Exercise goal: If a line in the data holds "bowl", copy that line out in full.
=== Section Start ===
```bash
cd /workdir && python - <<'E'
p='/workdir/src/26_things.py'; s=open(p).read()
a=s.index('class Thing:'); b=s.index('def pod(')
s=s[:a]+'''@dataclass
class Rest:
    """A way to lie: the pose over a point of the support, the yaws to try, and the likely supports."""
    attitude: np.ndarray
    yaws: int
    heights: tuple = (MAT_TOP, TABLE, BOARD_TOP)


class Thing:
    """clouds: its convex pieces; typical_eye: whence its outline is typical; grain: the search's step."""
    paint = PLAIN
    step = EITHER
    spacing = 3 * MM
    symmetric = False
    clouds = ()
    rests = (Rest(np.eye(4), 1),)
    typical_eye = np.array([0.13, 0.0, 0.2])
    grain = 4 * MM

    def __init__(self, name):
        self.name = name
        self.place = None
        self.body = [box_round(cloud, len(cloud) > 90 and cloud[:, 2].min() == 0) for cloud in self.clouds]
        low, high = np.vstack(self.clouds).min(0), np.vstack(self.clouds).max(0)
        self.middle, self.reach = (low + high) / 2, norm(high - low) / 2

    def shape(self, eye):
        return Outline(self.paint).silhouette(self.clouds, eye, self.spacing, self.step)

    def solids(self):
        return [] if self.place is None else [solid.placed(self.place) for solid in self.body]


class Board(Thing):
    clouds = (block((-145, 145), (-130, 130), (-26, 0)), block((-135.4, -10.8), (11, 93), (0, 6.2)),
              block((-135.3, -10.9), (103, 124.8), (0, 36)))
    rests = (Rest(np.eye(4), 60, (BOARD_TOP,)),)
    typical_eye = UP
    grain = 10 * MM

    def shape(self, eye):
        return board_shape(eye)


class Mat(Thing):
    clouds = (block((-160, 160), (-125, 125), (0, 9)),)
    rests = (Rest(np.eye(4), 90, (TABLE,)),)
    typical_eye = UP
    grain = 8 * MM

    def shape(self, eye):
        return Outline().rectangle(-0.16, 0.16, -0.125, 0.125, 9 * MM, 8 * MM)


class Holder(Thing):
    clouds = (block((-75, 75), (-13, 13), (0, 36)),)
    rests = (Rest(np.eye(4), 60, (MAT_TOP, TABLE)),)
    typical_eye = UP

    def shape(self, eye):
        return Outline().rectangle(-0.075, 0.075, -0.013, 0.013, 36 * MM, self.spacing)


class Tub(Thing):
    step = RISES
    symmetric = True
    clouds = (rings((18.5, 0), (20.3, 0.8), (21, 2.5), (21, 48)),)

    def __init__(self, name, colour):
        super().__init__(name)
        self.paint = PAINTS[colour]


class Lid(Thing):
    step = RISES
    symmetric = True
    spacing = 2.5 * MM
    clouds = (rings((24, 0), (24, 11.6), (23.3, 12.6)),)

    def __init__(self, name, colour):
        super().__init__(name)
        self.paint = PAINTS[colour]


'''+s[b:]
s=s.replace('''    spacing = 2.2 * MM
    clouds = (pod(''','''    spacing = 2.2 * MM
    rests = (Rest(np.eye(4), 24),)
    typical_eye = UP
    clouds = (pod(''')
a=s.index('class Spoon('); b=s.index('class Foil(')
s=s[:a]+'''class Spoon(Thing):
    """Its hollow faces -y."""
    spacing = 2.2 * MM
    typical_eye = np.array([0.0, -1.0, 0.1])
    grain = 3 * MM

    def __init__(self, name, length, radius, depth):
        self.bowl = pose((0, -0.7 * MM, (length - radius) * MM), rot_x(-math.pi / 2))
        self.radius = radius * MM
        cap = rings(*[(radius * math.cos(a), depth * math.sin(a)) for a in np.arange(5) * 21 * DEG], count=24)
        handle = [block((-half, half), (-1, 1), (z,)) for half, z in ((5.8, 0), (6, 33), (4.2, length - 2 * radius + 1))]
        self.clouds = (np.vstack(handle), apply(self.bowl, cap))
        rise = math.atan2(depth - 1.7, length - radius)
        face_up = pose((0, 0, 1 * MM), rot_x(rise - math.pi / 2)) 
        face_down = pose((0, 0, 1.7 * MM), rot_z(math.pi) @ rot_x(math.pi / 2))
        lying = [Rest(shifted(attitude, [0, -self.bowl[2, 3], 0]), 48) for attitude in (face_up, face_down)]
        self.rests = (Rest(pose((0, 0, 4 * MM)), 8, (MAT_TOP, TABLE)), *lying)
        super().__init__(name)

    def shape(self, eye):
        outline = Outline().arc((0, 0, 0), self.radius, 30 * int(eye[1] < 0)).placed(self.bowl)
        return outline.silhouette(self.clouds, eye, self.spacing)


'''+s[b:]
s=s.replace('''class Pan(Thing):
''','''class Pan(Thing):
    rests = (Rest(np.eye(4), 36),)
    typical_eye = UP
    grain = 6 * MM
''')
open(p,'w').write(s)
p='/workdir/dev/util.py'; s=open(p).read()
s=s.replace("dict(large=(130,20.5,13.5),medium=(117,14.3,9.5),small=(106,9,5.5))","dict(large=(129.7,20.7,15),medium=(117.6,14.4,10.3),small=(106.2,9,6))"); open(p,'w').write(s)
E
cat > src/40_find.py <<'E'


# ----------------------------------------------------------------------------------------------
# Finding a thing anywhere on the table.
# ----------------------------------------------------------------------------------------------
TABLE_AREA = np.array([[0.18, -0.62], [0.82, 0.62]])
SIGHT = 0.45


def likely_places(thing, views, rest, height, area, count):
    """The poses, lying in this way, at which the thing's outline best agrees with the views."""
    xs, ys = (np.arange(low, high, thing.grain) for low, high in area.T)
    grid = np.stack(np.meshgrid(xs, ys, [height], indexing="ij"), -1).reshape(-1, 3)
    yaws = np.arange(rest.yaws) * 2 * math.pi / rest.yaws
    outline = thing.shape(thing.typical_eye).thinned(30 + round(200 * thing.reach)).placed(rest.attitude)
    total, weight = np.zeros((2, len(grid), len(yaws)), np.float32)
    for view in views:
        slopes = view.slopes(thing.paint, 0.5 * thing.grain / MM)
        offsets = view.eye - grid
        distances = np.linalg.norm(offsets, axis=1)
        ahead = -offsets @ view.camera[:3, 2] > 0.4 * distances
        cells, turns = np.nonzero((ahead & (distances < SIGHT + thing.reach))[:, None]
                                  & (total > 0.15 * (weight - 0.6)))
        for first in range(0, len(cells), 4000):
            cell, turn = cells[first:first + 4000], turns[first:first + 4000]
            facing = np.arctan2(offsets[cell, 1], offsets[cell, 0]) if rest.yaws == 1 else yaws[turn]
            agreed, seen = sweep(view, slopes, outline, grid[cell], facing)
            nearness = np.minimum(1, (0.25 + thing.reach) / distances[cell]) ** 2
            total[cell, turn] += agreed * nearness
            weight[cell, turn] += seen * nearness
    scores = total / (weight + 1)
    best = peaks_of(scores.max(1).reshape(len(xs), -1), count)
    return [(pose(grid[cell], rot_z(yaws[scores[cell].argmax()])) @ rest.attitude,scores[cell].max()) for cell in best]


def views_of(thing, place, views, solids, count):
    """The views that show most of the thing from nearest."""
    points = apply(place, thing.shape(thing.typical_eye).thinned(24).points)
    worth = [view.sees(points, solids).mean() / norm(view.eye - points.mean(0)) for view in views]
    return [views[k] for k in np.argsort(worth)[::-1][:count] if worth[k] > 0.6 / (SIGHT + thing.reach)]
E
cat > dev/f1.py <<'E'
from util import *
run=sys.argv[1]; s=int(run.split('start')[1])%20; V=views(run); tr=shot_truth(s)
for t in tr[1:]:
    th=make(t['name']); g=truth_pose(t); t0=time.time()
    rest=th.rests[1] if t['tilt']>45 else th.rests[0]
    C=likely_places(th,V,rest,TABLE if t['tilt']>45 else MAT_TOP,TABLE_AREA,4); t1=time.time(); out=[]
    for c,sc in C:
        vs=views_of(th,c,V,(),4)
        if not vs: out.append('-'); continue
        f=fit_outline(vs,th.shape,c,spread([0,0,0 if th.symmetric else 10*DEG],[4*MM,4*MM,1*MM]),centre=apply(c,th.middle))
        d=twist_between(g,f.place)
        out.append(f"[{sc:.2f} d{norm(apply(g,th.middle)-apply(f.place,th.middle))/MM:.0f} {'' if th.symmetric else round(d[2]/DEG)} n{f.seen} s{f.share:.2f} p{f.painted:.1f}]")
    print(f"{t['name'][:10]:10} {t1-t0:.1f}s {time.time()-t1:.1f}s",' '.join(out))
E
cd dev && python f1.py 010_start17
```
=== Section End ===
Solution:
        self.bowl = pose((0, -0.7 * MM, (length - radius) * MM), rot_x(-math.pi / 2))
        self.clouds = (np.vstack(handle), apply(self.bowl, cap))
        lying = [Rest(shifted(attitude, [0, -self.bowl[2, 3], 0]), 48) for attitude in (face_up, face_down)]
        outline = Outline().arc((0, 0, 0), self.radius, 30 * int(eye[1] < 0)).placed(self.bowl)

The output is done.